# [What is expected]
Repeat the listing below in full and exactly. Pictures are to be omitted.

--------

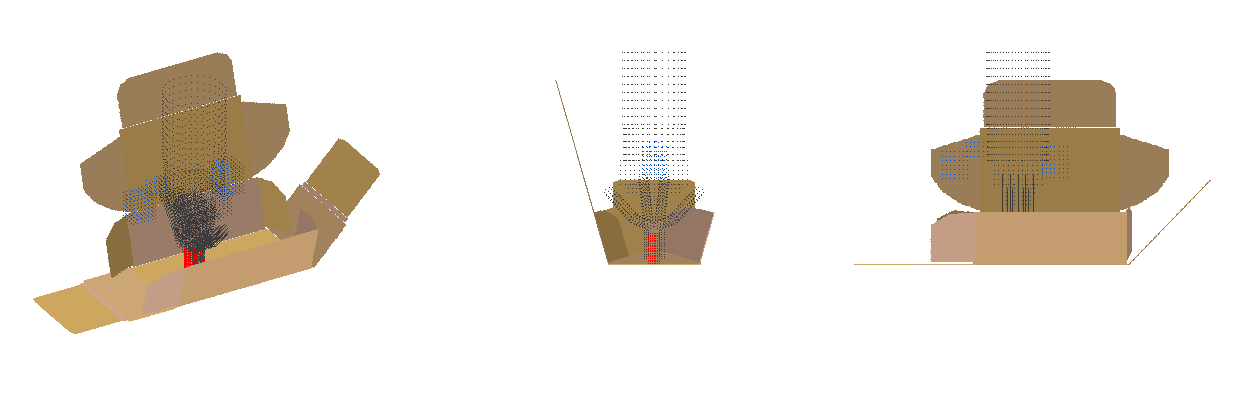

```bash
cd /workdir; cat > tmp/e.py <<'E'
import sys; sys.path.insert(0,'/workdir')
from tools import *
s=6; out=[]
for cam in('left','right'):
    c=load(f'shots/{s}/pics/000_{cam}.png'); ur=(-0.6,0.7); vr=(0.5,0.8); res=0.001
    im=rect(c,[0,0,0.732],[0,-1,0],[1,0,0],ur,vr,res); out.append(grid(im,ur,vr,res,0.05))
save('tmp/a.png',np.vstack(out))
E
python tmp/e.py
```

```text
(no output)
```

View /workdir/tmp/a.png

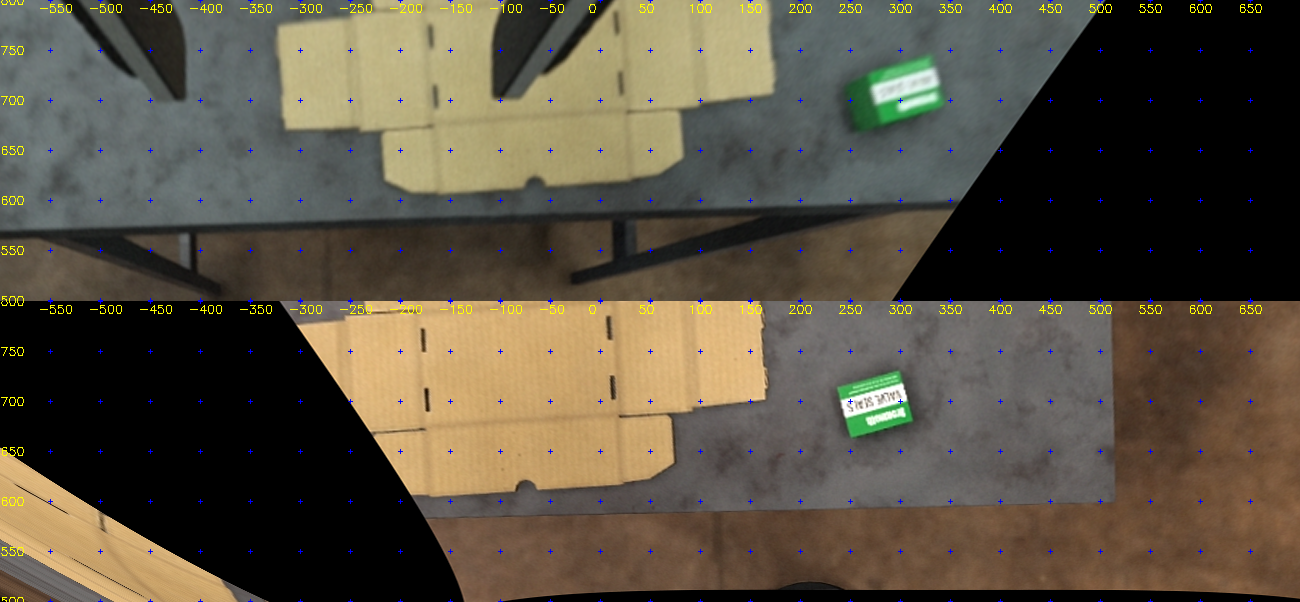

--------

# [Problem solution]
```bash
cd /workdir; cat > tmp/e.py <<'E'
import sys; sys.path.insert(0,'/workdir')
from tools import *
s=6; out=[]
for cam in('left','right'):
    c=load(f'shots/{s}/pics/000_{cam}.png'); ur=(-0.6,0.7); vr=(0.5,0.8); res=0.001
    im=rect(c,[0,0,0.732],[0,-1,0],[1,0,0],ur,vr,res); out.append(grid(im,ur,vr,res,0.05))
save('tmp/a.png',np.vstack(out))
E
python tmp/e.py
```

```text
(no output)
```

View /workdir/tmp/a.png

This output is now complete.